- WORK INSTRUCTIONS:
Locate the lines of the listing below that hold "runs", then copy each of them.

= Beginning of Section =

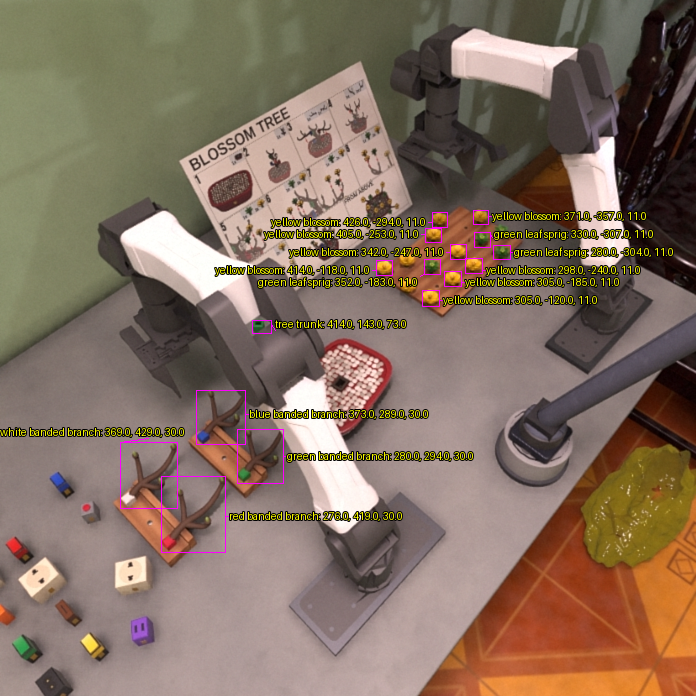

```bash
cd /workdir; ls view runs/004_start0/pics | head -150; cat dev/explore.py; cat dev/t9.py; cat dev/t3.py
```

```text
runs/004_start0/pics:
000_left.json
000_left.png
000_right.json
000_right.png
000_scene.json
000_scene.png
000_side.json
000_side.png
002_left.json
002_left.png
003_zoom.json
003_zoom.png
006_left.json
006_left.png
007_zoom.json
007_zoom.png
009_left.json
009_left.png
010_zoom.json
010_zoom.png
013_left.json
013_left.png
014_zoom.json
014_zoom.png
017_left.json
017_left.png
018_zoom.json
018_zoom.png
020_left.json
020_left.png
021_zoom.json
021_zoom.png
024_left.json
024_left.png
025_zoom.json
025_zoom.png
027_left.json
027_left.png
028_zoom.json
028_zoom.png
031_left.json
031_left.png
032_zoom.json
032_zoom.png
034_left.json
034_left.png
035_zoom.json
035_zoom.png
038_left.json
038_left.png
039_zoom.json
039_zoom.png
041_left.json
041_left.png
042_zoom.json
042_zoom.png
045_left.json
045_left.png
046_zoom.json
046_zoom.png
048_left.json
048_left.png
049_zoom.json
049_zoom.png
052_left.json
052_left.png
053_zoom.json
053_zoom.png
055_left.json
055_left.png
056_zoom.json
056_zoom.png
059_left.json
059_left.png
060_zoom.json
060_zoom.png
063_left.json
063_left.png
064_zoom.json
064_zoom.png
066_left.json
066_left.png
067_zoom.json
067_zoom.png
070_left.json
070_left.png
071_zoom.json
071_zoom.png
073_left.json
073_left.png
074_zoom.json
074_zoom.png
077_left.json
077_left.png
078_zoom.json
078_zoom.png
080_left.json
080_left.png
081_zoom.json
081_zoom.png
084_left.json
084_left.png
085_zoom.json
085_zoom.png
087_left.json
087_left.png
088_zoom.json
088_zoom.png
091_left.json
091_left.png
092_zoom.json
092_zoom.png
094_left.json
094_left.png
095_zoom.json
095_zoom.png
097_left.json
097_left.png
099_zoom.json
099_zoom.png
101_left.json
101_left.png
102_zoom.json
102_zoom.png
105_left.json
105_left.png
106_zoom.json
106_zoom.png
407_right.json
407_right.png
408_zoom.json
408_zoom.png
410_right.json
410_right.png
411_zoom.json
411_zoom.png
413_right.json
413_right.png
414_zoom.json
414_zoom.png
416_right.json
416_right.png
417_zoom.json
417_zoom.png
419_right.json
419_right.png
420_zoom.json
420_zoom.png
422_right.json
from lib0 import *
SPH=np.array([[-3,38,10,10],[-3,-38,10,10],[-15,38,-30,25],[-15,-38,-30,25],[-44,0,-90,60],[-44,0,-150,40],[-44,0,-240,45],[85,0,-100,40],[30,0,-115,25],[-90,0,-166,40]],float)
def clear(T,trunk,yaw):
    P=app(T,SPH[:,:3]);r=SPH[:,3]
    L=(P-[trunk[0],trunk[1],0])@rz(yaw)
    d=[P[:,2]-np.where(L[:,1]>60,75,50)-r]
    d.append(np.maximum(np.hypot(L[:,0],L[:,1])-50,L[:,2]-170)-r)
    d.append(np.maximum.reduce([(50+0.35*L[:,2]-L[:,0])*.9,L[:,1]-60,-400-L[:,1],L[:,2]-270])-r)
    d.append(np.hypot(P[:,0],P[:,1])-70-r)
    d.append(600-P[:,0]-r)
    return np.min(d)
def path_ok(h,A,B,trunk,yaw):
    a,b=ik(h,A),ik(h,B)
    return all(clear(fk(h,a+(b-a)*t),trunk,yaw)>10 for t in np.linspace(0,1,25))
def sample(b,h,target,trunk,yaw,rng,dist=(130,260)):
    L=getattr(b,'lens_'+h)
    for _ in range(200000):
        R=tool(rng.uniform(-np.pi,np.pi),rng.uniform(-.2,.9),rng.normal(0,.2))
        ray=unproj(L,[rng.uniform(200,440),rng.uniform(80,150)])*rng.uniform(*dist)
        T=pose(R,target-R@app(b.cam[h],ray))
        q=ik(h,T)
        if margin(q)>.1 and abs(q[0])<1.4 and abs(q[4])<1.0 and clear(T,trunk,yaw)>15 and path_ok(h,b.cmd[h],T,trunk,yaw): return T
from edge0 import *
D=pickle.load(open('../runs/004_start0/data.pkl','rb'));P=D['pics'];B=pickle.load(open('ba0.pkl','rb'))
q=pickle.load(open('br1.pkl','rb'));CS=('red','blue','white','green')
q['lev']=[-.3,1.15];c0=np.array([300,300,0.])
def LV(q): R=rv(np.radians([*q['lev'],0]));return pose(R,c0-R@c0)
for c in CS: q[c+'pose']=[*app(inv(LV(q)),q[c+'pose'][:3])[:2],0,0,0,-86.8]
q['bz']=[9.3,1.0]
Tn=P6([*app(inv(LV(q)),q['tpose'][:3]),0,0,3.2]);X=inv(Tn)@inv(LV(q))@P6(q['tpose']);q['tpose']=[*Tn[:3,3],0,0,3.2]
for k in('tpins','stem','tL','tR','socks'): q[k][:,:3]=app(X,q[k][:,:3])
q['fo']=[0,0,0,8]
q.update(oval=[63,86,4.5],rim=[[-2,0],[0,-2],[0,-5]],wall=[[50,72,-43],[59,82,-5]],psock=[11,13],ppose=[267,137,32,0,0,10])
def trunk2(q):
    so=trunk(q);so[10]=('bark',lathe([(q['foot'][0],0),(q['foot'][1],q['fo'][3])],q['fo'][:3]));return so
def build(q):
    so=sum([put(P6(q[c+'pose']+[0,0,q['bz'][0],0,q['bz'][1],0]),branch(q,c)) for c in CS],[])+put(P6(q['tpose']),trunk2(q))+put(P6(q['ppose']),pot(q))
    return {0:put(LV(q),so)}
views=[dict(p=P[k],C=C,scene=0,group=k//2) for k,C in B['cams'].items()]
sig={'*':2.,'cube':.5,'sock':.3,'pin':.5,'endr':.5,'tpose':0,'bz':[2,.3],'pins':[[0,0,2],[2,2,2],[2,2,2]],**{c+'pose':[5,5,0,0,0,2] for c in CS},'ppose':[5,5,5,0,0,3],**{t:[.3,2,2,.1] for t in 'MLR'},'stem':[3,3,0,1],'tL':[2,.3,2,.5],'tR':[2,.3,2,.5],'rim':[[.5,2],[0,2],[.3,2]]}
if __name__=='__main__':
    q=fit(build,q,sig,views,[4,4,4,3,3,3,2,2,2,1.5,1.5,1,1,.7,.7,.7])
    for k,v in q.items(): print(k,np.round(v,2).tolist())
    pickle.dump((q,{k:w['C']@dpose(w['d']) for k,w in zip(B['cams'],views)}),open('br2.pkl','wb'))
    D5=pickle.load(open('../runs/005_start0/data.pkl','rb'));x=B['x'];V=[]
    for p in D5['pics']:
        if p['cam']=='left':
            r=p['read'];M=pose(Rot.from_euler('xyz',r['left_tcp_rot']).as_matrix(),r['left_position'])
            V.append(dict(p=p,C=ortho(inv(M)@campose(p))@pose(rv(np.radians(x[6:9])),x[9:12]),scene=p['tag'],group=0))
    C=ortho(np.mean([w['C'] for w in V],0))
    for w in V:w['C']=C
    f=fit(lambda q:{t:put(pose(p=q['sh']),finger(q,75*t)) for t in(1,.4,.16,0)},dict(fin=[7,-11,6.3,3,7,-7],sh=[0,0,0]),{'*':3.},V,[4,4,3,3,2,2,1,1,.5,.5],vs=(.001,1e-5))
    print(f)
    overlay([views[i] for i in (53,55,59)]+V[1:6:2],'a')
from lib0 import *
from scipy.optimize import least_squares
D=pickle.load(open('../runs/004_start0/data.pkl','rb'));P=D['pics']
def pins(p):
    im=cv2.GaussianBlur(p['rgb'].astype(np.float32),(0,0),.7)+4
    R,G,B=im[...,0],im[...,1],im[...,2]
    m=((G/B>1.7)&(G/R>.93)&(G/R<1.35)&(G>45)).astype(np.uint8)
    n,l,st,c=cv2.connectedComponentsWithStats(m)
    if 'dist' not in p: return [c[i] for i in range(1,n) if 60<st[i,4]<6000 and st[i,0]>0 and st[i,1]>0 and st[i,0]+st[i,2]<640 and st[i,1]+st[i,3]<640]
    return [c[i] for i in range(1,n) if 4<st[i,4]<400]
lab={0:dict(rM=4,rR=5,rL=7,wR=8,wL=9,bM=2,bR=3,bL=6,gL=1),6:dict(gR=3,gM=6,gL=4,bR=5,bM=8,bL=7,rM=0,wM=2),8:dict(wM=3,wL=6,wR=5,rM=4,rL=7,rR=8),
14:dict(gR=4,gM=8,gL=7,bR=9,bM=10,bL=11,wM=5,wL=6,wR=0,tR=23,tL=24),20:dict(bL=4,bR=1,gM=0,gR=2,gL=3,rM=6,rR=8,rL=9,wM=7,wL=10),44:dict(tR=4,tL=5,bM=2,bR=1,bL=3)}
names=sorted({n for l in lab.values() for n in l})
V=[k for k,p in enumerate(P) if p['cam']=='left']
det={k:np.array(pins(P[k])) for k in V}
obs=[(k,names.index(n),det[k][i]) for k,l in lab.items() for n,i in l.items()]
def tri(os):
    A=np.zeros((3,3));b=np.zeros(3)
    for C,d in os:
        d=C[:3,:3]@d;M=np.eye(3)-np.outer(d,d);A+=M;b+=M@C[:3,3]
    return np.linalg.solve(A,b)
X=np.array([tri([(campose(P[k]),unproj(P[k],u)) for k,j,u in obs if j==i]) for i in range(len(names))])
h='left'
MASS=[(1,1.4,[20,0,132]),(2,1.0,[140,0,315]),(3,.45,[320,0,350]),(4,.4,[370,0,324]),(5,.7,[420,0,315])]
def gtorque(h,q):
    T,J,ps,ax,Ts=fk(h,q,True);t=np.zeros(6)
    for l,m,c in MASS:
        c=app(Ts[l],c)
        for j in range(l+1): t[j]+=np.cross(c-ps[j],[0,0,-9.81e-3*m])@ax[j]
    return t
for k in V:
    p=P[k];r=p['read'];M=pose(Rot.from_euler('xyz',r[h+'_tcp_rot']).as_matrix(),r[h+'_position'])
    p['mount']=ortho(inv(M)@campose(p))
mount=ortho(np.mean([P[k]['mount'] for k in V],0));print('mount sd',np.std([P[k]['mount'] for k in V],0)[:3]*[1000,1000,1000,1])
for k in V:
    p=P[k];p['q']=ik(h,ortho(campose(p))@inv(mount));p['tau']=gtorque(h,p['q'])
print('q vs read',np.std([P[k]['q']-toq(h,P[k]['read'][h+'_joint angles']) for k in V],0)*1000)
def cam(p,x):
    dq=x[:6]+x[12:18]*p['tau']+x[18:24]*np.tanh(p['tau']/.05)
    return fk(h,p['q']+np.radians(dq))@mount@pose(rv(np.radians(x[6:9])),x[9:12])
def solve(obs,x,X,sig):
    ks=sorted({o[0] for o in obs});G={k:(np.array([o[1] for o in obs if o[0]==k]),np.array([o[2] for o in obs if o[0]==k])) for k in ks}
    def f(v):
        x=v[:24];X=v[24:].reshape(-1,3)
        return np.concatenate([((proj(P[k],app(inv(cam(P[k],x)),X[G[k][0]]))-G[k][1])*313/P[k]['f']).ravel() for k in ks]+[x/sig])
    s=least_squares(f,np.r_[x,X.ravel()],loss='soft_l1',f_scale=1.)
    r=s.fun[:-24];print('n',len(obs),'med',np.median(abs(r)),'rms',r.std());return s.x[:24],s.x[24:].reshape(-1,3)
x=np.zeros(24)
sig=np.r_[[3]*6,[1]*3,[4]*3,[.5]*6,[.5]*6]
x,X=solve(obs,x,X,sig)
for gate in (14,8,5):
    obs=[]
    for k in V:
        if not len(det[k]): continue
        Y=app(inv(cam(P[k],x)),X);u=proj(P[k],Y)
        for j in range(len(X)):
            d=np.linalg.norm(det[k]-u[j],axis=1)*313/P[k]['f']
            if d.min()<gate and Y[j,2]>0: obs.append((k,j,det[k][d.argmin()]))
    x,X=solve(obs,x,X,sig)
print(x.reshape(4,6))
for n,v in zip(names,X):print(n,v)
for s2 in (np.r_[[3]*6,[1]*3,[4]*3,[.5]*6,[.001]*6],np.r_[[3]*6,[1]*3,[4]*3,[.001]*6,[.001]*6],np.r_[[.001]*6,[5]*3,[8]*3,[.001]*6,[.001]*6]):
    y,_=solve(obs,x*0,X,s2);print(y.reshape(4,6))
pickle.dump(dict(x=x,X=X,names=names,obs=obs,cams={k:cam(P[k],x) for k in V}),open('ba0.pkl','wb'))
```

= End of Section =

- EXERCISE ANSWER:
cd /workdir; ls view runs/004_start0/pics | head -150; cat dev/explore.py; cat dev/t9.py; cat dev/t3.py
runs/004_start0/pics:
D=pickle.load(open('../runs/004_start0/data.pkl','rb'));P=D['pics'];B=pickle.load(open('ba0.pkl','rb'))
    D5=pickle.load(open('../runs/005_start0/data.pkl','rb'));x=B['x'];V=[]
D=pickle.load(open('../runs/004_start0/data.pkl','rb'));P=D['pics']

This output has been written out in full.